IRS phone scams are a real threat. This can seem especially scary if you owe money to the IRS or have a more complex problem that requires additional paperwork. It’s necessary to note that the IRS will rarely call you; their communication will mostly come to you via USPS mail. There are a few special circumstances where an IRS representative will visit your home or office, including:
- If you have an overdue tax bill
- If you have a delinquent tax return
- If you have a delinquent employment tax payment
- Auditing a business
Remember, the IRS will not:
- Demand payment over the phone
- Ask you to make an IRS payment with a prepaid card, gift card or wire transfer
- Initiate contact with you via text, email or social media
- Call the police to arrest you
- Revoke your driver’s license or business license
If you have one of the above scenarios happen, do not provide any confidential information (such as a Social Security number), as this is most likely a scam. Contact the IRS at 800-366-4484 to report a scam and verify if the IRS does in fact need something from you.

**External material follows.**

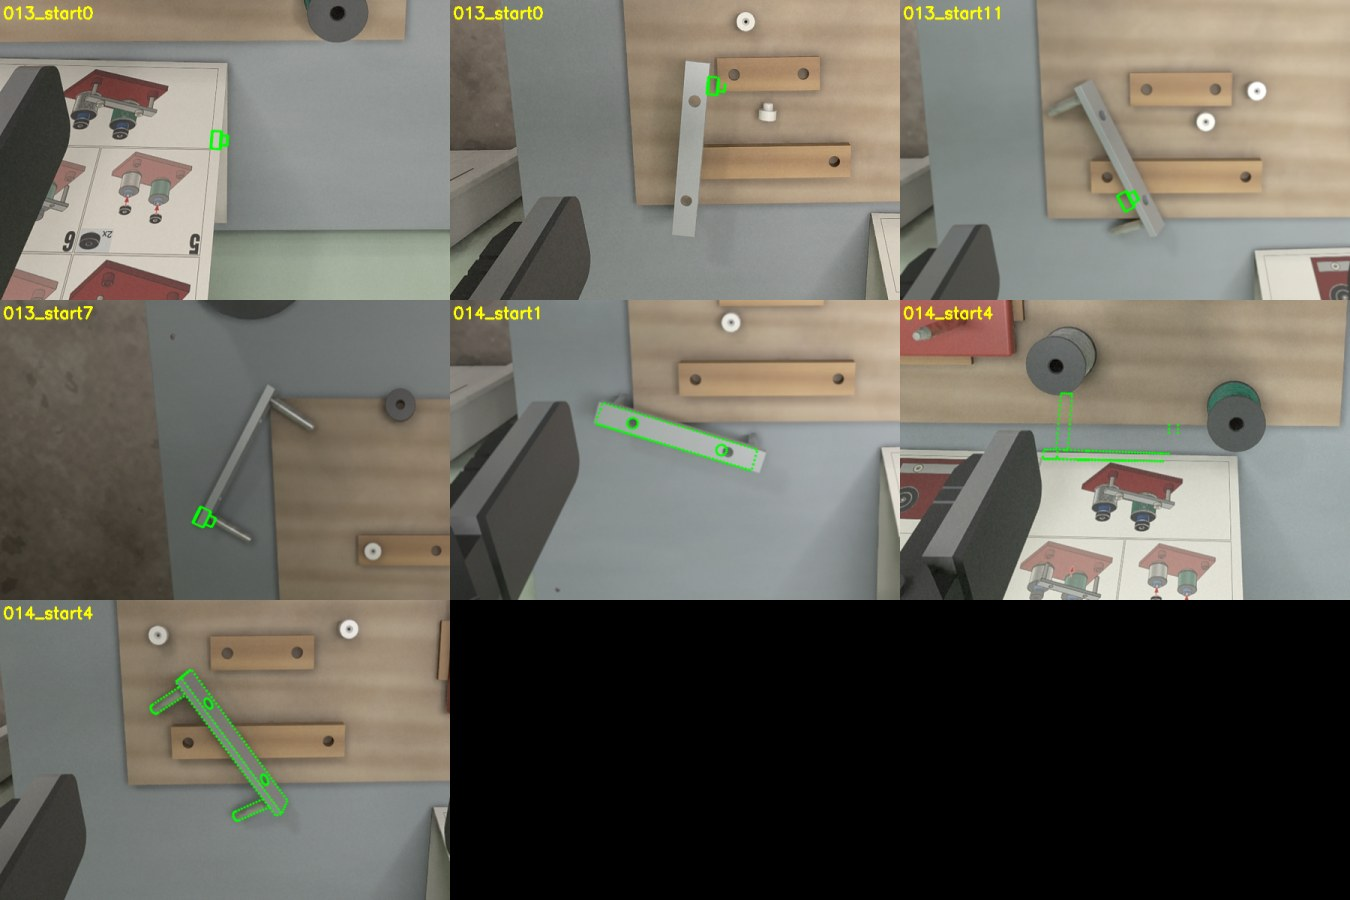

Hopefully, you’ll never need to contact IRS customer service for assistance with a tax issue. Remember that with TurboTax Live, our tax experts can answer any questions you may have year-round, even after tax season is over. However, if you do find yourself having to connect with the IRS, they have several specific phone numbers in addition to their standard customer service phone number of 800-829-1040 to help you get the assistance you need.